Aussteigerprogramm für Linksextreme

Tote Leitungen

Das Bundesamt für Verfassungsschutz unterhält ein Programm für ausstiegswillige Linksradikale. Die Nachfrage ist allerdings gering.

ein Mann mit Schal ums Gesicht lässt eine weiße Taube fliegen

Autonome möchten sich offenbar nicht vom Verfassungsschutz beraten lassen. Foto: dpa

BERLIN taz | Spätestens seit den Ausschreitungen am Rande des G-20-Gipfels grassiert in Deutschland wieder die Angst vor gewaltbereiten Linksextremisten. Gut, dass das Bundesamt für Verfassungsschutz erfolgreiche Programme gegen die Gefahr von links betreibt. So unterhält die Behörde seit 2011 ein Programm für ausstiegswillige Linksextremisten. Wer genug hat vom revolutionären Kampf kann sich telefonisch beim Verfassungsschutz melden und wird beim Ausstieg unterstützt – oder besser „würde unterstützt“.

Denn besonders erfolgreich ist das Programm nicht.

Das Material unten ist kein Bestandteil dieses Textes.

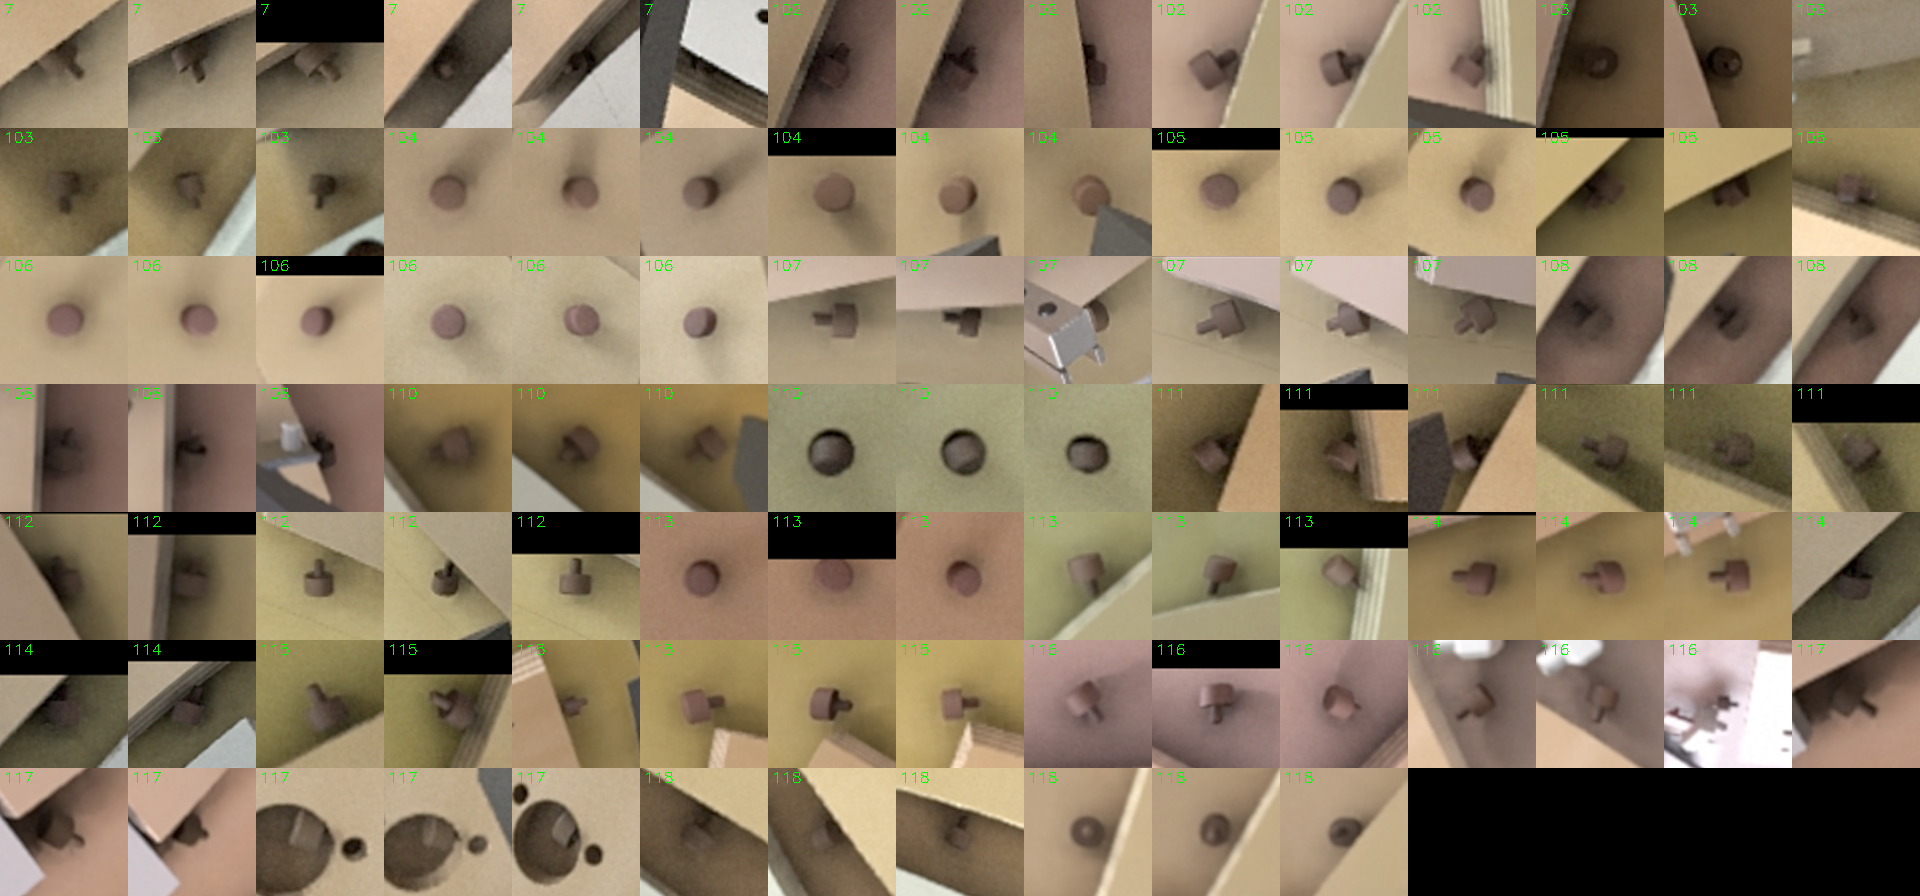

Der taz liegt die Antwort der Bundesregierung auf eine Anfrage der Linksfraktion im Bundestag vor, die eine eher maue Bilanz ausweist. Lediglich 28 Kontaktversuche gab es zwischen 2014 und Mitte 2017. Im selben Zeitraum gab es sechs Folgegespräche. Im gesamten Jahr 2016 verzeichnete das Programm gerade einmal sieben Anrufe – das sind durchschnittlich knapp 0,6 Kontakte im Monat.

Viel Freizeit also für die Berater. Ob es dem Programm letztendlich gelungen sei, Betroffene die Trennung von der linken Szene zu ermöglichen lässt die Bundesregierung offen. Es lägen „keine Erkenntnisse vor, in welchen Fällen der Kontakt zum Bundesamt für Verfassungsschutz zu einem dauerhaften Ausstieg geführt hat.“

Entsprechend süffisant kommentiert die Innenpolitische Sprecherin der Linken im Bundestag, Ulla Jelpke, die Bilanz des Programms. „Aus Arbeitnehmersicht ist die Bilanz überaus positiv. Die Arbeitsbelastung in diesem Job ist ja überschaubar.“ Der Verfassungsschutz bewerbe sich hiermit um einen Preis für das überflüssigste Programm Deutschlands.

Bei den wenigen Ausstiegswilligen standen übrigens nicht politische Differenzen im Vordergrund. „Sofern Gründe (…) angegeben wurden, waren es psychische und soziale Probleme“, heißt es in der Antwort der Bundesregierung.